Overview of the arguments
The appellant

[4] Although the issues are complicated, the grounds of appeal are straightforward, namely

  1. a) the payments made in respect of the relevant PCNs were made wholly and exclusively for the purposes of the appellant's trade or alternatively they are a loss arising out of or connected with the trade,

  2. b) in the particular circumstances of that trade, public policy does not dictate that a deduction in respect of those payments should be denied,

  3. c) the appellant does not dispute the existence of a case law principle that fines and penalties are not deductible as a general presumption but contends that there has to be an exception where, as here, there is an entirely exceptional case,

    1. i) The trade in question is of social utility and must be carried on by someone,

    2. ii) The trade cannot be carried on safely without parking infringements being incurred,

    3. iii) The appellant seeks as an operational matter to ensure that parking infringements are avoided where possible and only occur where otherwise safety of employees and the general public would be compromised,

    4. iv) The appellant operates best practice and is socially responsible,

    5. v) Procedures are in place to ensure that no deduction is sought for tax purposes where parking infringements occur unnecessarily, and

    6. vi) Parking infringements are a civil matter not a criminal matter.

HMRC

[5] Conversely HMRC argue that the assessments and closure notices have been issued on the basis that HMRC take the view that the sums expended on paying PCNs are not deductible in calculating the appellant's profit for the purpose of corporation tax, because PCNs are statutory fines imposed on the appellant for a breach of the law by the drivers and not for actions “in the course of the appellant's trade”.

Specifically,

  1. a) the PCNs were incurred by the appellant because its vehicles parked in a prohibited place or in a prohibited manner and the consequential PCNs were issued and payable under statute. Accordingly the PCNs are not a deductible expense or loss in terms of the relevant legislation, and

  2. b) it has been well established in the UK for almost 100 years and subsequently followed in many commonwealth jurisdictions that a fine imposed by statute for a breach of the law is non-deductible in calculating profits for the purposes of corporation tax. All statutory fines imposed for a breach of the law are non-deductible notwithstanding the lack of “moral obliquity” or other mitigating factors such as the social utility of the business or public policy.

General

[6] The parties stated that quantum is not in dispute for the purposes of this appeal.

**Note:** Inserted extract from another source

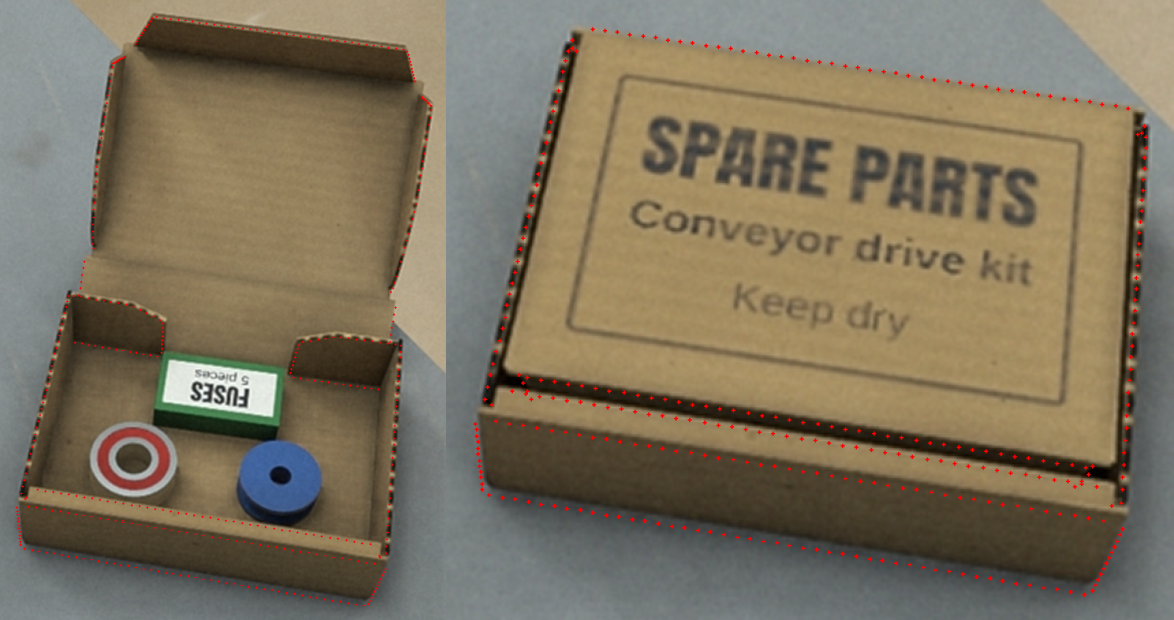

[7] It was agreed by the parties that the same issue arises in relation to the appellant's corporation tax for all of the accounting periods from and including that ending 31 December 2005. HMRC invited the Tribunal to reach a decision in principle that will apply to all of those accounting periods.

The background facts

[8] We had the benefit of an extensive Statement of Agreed Facts but that relates only to what is described as the relevant period being the period 1 January 2007 to 31 December 2010 (“the relevant period”). Of course that is the period, which is the subject matter of the decisions, which have been appealed to the Tribunal. That was supplemented by

  1. a) a detailed Note by the appellant on the findings of fact that the appellant stated that the Tribunal should make, and

  2. b) a detailed summary of the evidence by HMRC.

[9] HMRC stated in the latter that, as their primary case is to the effect that because the PCNs are statutory fines imposed for a breach of law, “the Tribunal does not, on the binding authorities, need to go further in its analysis of the facts of this case than stating that the fines were imposed by statute for a breach of the law; the appellant cannot distinguish its factual case, in particular, by reference to the close nexus between the fines, and its business, as well as its concerns for the safety of its drivers and staff.”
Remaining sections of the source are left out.